Cette vision technocratique et managériale des collectifs professionnels (lire Pourquoi Joindre l'inutile au désagréable ?) ne vise rien moins que de transformer les écoles en petites entreprises soumises à des contrats d’objectifs chiffrés s’appuyant sur des évaluations nationales, qui opportunément pourraient, du fait de la crise sanitaire, concerner l’ensemble des élèves de la maternelle au CM2 dès la rentrée 2020.
Deuxième axe : cadenasser la parole et instaurer une nouvelle « grande muette »
La loi Blanquer vise à poser une chape de plomb sur l’École et ses personnels. Contrainte·es de taire leurs maux, les agent·es de l’Éducation Nationale sont assujetti·es au sein d’une École où la verticalité du pouvoir est totale… Le Ministre est en prise directe avec la profession, se substituant aux cadres intermédiaires tout en leur assignant des feuilles de route draconiennes.

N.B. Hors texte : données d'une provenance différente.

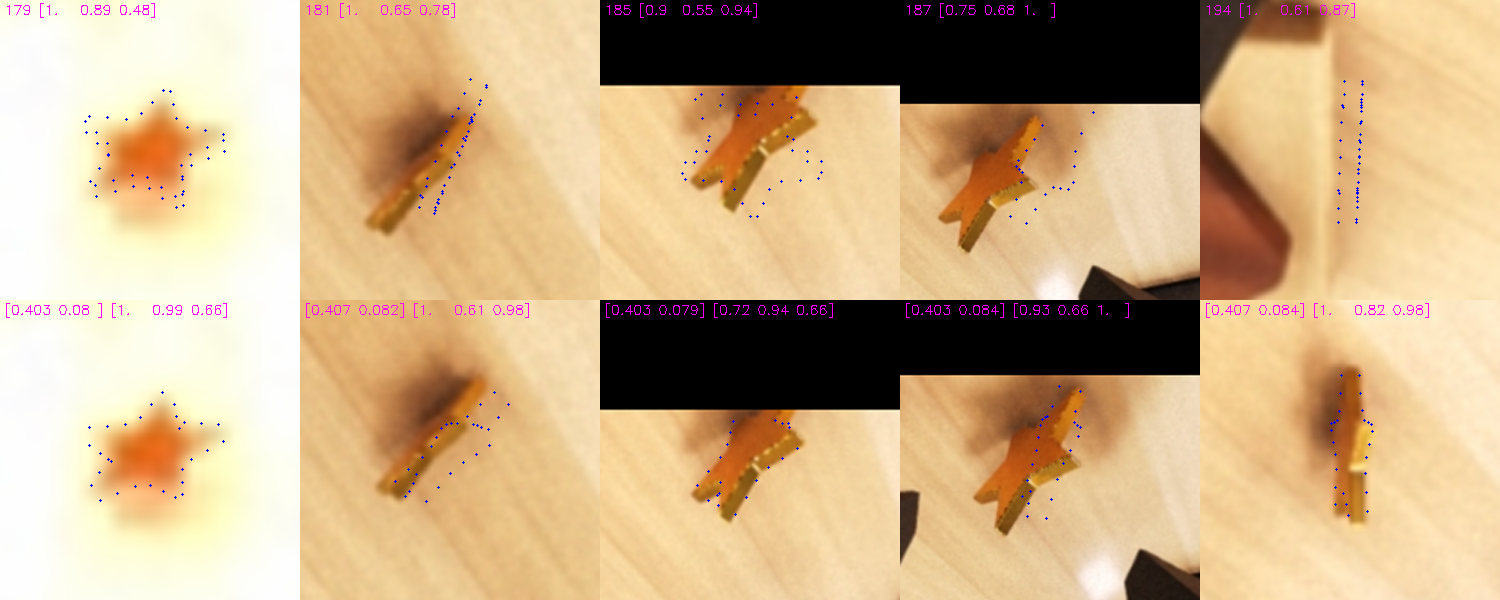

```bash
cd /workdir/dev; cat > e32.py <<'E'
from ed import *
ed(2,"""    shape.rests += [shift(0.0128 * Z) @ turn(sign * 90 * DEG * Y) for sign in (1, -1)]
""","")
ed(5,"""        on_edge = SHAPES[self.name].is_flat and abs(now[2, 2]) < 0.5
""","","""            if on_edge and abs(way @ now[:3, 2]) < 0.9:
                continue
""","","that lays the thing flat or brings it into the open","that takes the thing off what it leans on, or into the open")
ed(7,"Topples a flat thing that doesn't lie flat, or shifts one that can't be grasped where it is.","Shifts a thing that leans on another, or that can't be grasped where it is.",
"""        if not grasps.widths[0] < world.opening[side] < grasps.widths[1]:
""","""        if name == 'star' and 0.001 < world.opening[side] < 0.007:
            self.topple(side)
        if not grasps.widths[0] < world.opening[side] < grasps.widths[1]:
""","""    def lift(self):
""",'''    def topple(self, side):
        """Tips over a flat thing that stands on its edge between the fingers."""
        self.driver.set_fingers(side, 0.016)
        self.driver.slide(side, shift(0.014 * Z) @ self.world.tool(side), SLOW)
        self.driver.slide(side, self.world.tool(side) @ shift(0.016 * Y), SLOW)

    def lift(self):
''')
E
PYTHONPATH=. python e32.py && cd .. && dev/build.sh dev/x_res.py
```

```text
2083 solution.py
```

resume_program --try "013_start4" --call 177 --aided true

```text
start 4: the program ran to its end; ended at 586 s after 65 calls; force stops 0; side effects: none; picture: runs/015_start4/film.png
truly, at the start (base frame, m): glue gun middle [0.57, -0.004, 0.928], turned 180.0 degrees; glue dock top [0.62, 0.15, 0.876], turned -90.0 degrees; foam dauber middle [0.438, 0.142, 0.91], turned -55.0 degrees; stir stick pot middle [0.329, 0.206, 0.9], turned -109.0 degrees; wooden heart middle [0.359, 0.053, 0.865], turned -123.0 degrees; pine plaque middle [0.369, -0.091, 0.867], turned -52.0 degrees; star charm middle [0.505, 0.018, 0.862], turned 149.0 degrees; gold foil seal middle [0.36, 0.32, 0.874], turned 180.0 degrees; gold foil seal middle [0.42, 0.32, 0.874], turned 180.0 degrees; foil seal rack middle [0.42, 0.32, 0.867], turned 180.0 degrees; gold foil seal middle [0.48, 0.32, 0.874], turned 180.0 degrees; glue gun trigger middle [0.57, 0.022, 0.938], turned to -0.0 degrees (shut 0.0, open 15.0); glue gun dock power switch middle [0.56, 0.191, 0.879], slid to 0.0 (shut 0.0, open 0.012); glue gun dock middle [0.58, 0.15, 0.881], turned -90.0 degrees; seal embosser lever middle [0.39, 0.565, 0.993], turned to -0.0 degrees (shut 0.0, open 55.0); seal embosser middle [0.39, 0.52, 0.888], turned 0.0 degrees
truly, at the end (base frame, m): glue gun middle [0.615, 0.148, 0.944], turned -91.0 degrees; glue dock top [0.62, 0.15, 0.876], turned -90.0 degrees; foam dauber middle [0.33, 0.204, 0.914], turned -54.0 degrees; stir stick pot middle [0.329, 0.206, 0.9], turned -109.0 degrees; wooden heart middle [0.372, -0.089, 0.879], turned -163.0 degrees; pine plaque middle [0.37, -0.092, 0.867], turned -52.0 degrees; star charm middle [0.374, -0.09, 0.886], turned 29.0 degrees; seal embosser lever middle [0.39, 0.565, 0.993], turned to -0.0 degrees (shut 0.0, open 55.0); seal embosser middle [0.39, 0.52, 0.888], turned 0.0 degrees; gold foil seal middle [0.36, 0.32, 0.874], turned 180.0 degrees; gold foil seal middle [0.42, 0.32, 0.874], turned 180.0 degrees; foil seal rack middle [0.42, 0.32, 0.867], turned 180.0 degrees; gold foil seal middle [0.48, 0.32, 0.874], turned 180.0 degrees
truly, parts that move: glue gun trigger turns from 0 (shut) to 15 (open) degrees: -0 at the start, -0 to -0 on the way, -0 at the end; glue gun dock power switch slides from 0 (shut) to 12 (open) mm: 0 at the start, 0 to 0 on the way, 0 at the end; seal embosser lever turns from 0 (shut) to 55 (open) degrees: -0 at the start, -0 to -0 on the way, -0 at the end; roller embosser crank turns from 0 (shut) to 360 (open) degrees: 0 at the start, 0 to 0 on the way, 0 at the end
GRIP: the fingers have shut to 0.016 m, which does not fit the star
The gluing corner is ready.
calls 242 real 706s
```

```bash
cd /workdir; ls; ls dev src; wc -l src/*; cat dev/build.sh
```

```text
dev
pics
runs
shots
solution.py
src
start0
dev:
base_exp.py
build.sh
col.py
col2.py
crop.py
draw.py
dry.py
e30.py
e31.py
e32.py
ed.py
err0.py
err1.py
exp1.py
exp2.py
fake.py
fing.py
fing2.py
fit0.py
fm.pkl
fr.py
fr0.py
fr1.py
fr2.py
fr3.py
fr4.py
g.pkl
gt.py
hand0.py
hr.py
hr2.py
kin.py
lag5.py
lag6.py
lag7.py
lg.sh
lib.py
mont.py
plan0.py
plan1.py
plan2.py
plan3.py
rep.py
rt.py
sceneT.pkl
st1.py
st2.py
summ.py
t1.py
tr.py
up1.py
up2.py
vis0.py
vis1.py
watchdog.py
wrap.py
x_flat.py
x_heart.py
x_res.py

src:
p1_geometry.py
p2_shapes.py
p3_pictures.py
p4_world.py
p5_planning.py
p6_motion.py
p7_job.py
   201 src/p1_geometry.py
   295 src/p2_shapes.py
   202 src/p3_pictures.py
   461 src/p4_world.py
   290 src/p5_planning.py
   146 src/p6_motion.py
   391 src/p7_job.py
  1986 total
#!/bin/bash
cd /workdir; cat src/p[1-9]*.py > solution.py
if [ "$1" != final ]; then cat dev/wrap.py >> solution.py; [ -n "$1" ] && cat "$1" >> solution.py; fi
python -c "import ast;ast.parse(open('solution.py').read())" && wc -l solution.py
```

Ainsi, selon la doxa managériale ayant cours depuis les « plus hauts sommets de l’État », l’École est sommée d’obéir, de s’adapter de gré ou de force, de se soumettre et de fonctionner comme l’exécutif l’a décidé quand bien même rien de ce qui a été décidé n’a été confronté au réel. « L’intendance suivra… », mais sans moyen, sans réflexion, ni délai.
La rouverture des écoles le 11 mai et la mise en place du protocole sanitaire en sont les derniers exemples flagrants. L’institution « Éducation Nationale » ploie sous le poids des injonctions paradoxales.
Les dysfonctionnements structurels organisés, l’imposition de changements non concertés conduisant à des impasses, la réalité professionnelle du métier niée, etc. Rien ne doit plus filtrer, rien ne doit plus transparaître, car ce qui compte véritablement, ce n’est pas l’efficacité ou l’utilité réelle d’une réforme ou d’un changement, mais sa « monétisation » dans le concert médiatique. #PasDeVague
Cette verticalité du pouvoir aura mis en lumière, à la faveur de la réouverture des écoles, la vacuité du rôle des cadres intermédiaires que sont les IEN et les DASEN, quand ce ne sont pas... les Recteur·trices. Toutes et tous se sont vu·es vertement contredit·es par le Ministre… Lui-même contredit par le Premier Ministre ou le Président de la République.
La loi Blanquer vise à verrouiller toute une institution à travers une communication univoque, verticale et managériale, niant le réel et ses aspérités.